Submitted: December 23, 2016

A A A | A A A

Submitted: December 23, 2016




This was it for me, I thought to myself. Today was going to be the day when I’d sit down at my desk and write the story the world would want to read. Yes. There wasn’t a question about it in my mind.

For years I'd struggled with getting the right thoughts and story to connect an emotion in the reader’s mind. I’d spent a small fortune on publishing books that were only graded as ‘interesting’ or ‘good’, which is about the worst feedback a writer could receive. I’d been to all those ‘prestigious’ writing seminars, where they teach you how to connect with your audience. But none of it was working for me.

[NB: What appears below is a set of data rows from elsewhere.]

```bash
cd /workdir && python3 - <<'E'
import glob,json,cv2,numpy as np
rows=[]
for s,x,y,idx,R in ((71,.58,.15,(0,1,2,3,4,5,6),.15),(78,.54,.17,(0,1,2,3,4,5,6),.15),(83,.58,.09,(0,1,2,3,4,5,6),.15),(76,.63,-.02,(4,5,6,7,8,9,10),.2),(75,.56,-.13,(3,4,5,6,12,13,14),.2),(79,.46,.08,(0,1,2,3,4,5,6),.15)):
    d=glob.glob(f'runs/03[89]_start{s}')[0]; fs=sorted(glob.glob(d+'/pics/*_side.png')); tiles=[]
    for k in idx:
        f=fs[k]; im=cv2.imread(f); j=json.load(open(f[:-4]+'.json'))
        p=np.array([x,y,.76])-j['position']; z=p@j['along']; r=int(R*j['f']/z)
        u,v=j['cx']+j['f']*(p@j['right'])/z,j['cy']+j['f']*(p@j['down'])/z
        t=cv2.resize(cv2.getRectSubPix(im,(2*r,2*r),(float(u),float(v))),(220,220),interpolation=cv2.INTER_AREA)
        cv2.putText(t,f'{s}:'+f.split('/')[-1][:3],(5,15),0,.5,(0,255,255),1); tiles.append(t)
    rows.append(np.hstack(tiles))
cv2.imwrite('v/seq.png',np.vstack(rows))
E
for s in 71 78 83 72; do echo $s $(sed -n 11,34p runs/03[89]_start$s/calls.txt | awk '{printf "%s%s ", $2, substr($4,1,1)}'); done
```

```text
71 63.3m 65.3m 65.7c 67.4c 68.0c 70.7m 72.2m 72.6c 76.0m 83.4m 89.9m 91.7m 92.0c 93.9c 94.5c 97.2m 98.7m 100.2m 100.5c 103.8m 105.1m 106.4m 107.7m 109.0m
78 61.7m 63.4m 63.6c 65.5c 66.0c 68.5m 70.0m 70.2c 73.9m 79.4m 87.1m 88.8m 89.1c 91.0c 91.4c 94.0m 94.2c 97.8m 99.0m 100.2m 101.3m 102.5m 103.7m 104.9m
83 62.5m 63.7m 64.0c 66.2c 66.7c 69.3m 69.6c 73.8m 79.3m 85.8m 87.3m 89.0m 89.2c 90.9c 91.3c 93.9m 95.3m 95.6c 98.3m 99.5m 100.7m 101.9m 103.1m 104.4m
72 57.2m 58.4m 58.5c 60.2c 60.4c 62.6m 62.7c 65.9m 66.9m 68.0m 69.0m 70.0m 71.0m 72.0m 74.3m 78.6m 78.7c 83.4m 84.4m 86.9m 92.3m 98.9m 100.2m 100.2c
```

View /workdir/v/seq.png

I was stuck, in a jam. I thought I’d plateaued, and now my only existence would be to write about stories that had no concrete meaning or emotional ties.

And this was truly terrifying to me.

So I thought to change my writing strategy, to one that became more focused on the work I was putting out there. I’d decided to take the entire week to make sure that there was to be zero distractions on this sunny Sunday afternoon day outside, where I'd sit down and get lost in my own thoughts for hours on end.

I was pumped about it. I was wired. And I was motivated. Today was going to be my day to write something amazing.

I pulled out my laptop, ready to get to work.

And then a notification immediately popped up on my screen. Restart required for software updates.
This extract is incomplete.